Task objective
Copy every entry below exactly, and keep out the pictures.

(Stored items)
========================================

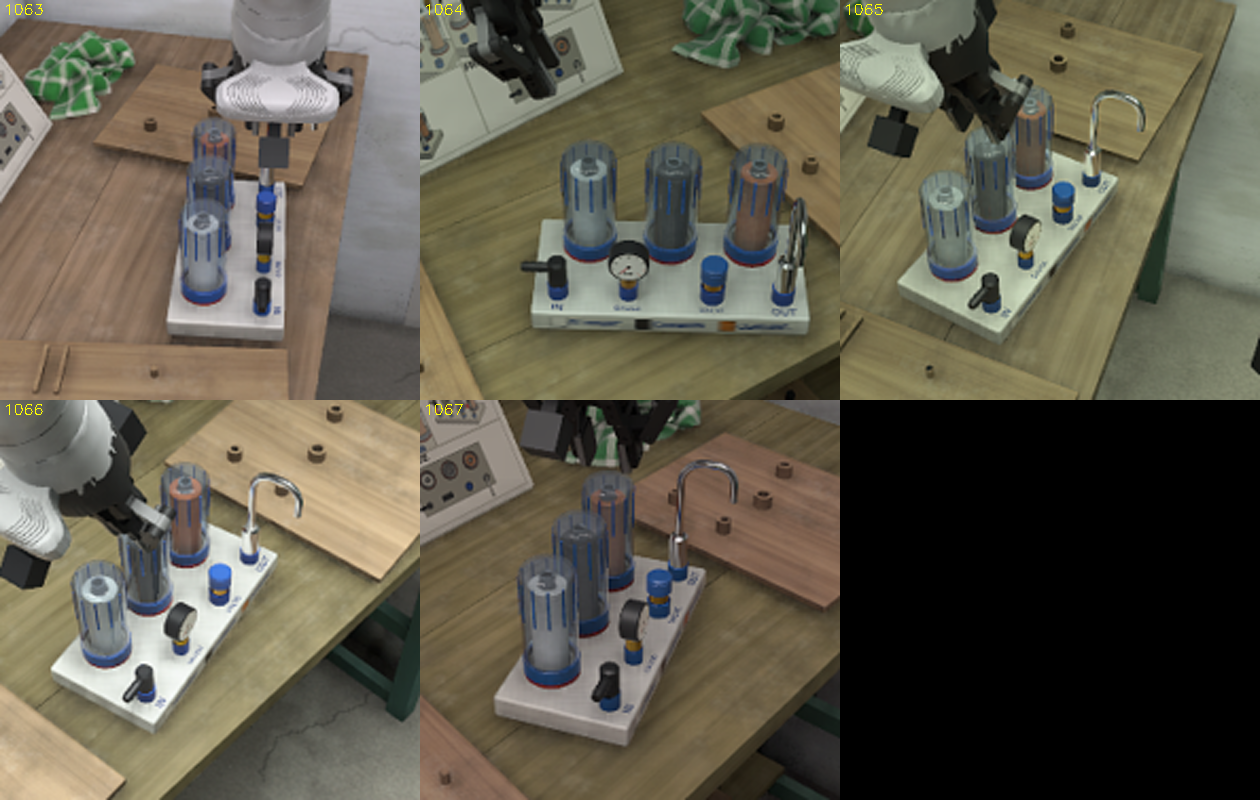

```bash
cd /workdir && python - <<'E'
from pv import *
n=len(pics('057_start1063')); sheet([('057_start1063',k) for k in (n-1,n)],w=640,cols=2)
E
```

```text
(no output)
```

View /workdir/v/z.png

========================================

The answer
```bash
cd /workdir && python - <<'E'
from pv import *
n=len(pics('057_start1063')); sheet([('057_start1063',k) for k in (n-1,n)],w=640,cols=2)
E
```

```text
(no output)
```

View /workdir/v/z.png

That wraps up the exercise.